Berg, for instance, noted her surprise ” to see the USPSTF recommendation only for biennial, rather than annual, screening among women aged 40 to 74 years.”
Compared with no screening, annual screening would reduce rates of breast cancer mortality (35.2%) more than biennial (28.4%) screening does among women aged 40-74 years, according to the CISNET modeling that informed the USPSTF’s decision.
Plus, Berg noted, regular risk assessments should begin at age 25 years “to identify women at high risk who should start annual MRI screenings.”
The American College of Radiology (ACR) offered similar views in a statement, saying the recommendations “do not go far enough to save more women’s lives.” It urged a more aggressive screening schedule, which starts at age 40 years but occurs annually vs biennially and continues past age 74 years. Like Berg, the ACR advocated for breast cancer risk assessments to begin at age 25 years.
The American Cancer Society also recommended annual mammography screening, starting as early as age 40 years in average-risk women, with high-risk women receiving a breast MRI and a mammogram every year starting at age 30 years.
Ongoing Uncertainties
The USPSTF’s 2024 update highlighted persistent evidence gaps in several key areas.

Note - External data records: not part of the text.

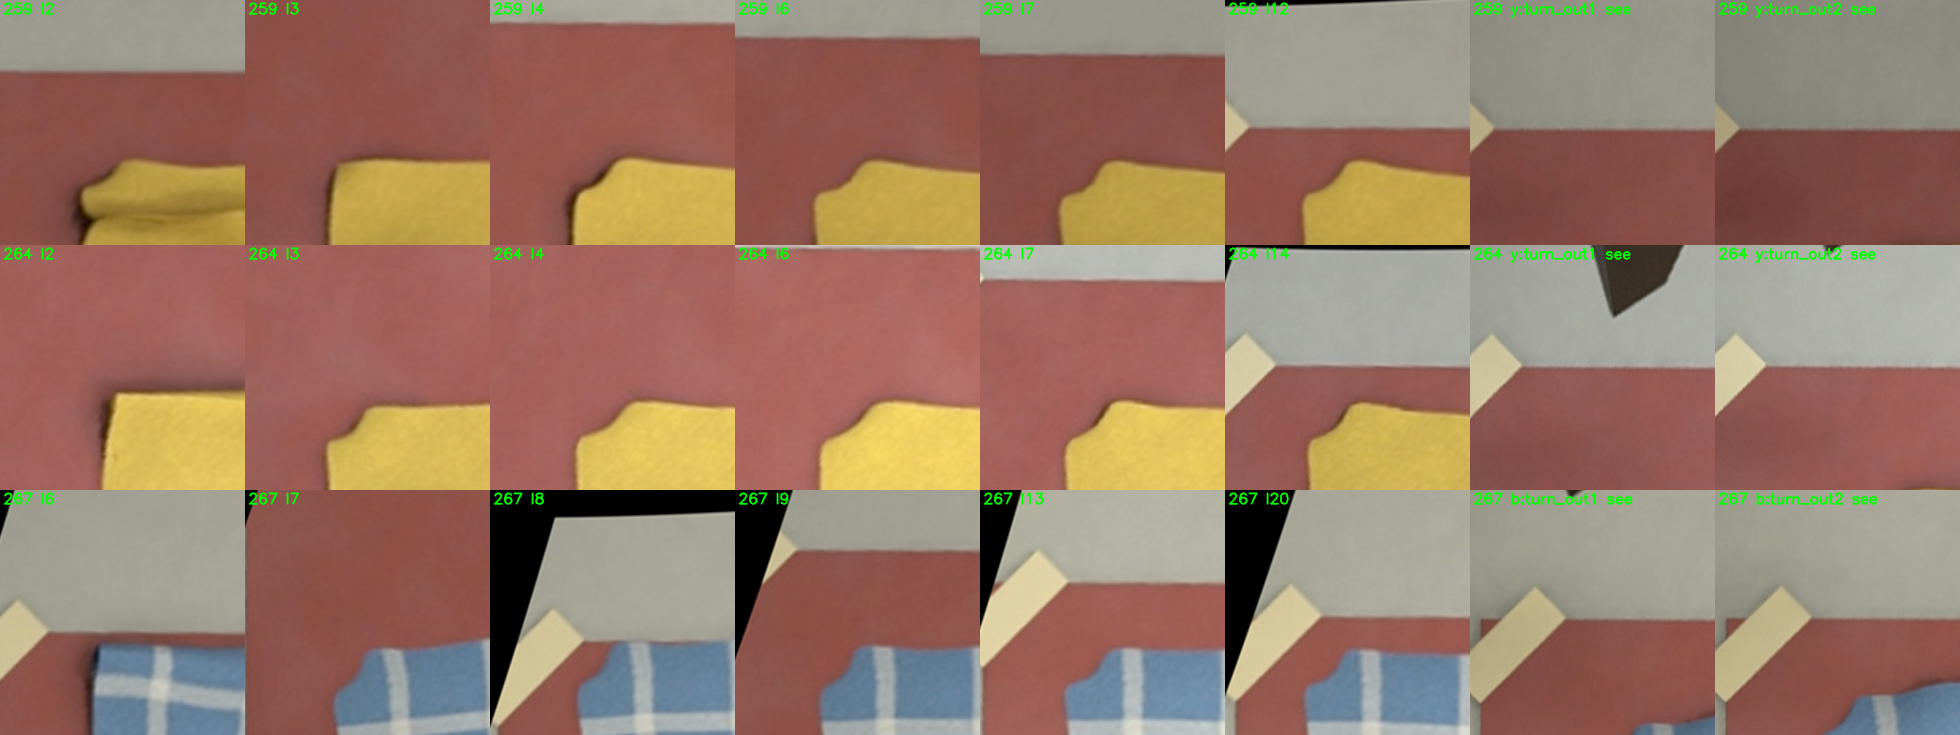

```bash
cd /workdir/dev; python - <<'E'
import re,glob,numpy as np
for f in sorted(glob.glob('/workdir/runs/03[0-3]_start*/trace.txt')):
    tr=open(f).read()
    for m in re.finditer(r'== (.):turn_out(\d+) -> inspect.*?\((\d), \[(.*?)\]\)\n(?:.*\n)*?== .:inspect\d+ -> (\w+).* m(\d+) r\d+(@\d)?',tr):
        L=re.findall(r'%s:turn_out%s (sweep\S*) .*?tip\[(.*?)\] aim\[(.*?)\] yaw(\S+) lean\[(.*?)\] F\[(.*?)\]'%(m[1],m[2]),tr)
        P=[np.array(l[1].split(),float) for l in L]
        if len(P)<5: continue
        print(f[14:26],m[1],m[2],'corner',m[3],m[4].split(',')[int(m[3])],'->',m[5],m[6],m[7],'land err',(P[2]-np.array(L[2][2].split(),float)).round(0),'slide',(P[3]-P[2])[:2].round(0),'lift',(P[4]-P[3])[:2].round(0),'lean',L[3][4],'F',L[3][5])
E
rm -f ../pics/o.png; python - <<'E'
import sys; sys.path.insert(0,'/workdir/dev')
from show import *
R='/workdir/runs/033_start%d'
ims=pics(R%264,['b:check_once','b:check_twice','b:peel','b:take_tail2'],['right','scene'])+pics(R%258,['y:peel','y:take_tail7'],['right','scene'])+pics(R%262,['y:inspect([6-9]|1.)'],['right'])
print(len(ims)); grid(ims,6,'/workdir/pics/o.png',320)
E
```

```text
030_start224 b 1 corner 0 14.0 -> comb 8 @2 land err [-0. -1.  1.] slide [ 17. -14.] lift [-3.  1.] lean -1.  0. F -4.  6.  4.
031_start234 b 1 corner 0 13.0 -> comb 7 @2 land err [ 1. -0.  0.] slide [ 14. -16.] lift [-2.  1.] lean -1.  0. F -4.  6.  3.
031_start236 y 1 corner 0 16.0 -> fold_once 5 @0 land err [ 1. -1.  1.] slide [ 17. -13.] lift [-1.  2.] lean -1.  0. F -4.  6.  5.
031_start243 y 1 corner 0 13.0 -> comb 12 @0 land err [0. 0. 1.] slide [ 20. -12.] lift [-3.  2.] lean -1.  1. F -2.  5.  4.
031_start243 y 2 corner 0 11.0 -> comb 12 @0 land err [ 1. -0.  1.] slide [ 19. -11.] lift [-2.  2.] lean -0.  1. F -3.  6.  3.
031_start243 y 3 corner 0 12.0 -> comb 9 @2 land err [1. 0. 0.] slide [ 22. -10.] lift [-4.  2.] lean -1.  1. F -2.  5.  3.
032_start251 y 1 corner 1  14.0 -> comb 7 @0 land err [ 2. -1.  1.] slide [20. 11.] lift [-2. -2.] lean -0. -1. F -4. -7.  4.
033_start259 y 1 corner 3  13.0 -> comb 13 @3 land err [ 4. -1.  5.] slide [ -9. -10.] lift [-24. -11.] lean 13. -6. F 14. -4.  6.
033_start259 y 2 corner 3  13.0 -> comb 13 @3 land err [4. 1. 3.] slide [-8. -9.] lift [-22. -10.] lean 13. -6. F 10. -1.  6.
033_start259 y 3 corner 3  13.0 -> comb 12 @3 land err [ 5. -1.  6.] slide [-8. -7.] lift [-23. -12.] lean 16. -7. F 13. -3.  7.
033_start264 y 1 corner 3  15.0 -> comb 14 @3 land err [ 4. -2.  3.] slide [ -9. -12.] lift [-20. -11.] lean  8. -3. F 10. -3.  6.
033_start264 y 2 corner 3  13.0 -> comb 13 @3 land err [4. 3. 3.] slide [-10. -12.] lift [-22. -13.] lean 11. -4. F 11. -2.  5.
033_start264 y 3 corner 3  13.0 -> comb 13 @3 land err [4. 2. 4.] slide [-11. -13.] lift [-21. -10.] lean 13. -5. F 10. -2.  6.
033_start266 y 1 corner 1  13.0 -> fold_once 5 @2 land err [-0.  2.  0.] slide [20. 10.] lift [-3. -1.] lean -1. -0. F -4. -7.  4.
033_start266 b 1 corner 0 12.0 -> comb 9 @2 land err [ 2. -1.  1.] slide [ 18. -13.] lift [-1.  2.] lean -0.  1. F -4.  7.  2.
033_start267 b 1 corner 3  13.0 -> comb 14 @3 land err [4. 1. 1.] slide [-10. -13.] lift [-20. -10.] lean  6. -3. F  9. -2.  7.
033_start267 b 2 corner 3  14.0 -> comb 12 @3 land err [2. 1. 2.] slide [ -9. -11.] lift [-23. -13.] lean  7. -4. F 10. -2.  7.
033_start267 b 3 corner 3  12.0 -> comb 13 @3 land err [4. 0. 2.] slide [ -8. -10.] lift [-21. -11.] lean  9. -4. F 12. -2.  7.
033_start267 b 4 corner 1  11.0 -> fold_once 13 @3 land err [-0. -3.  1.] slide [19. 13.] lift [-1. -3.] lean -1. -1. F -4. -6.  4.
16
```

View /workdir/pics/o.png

The USPSTF, for instance, highlighted insufficient evidence on the benefits and harms of using digital breast tomosynthesis vs standard mammography for primary screening, the benefits and harms of continuing to screen women who are 75 years or older as well as the benefits and harms of supplemental screening with breast ultrasonography, digital breast tomosynthesis, or MRI in women with dense breasts who had a negative screening mammogram.
In the update, USPSTF also noted that it’s still clear what proportion of ductal carcinoma in situ involves lesions detected by screening would not have ultimately caused harm.
For women with dense breasts, the USPSTF said that “research is needed to help clinicians and patients understand the best strategy for breast cancer screening in women found to have dense breasts,” which includes supplemental screening.
Women with dense breasts should still get mammograms, but there is not enough evidence for a blanket statement about which benefit they might get from additional screening, Carol Mangione, MD, past chair of USPSTF, told Medscape Medical News.
“We don’t want to send a message that the mammogram doesn’t have value in that group, because it does have high value,” said Mangione, also chief of the division of general internal medicine and health services research at UCLA Health.
Women with dense breasts should work with primary care clinicians who can take a holistic view of their preferences and needs, allowing them to make an informed choice about additional screening, she said.
“But we can’t make a global population choice because we don’t have the studies to do that,” Mangione said.
Kerry Dooley Young is a freelance journalist based in Washington, DC.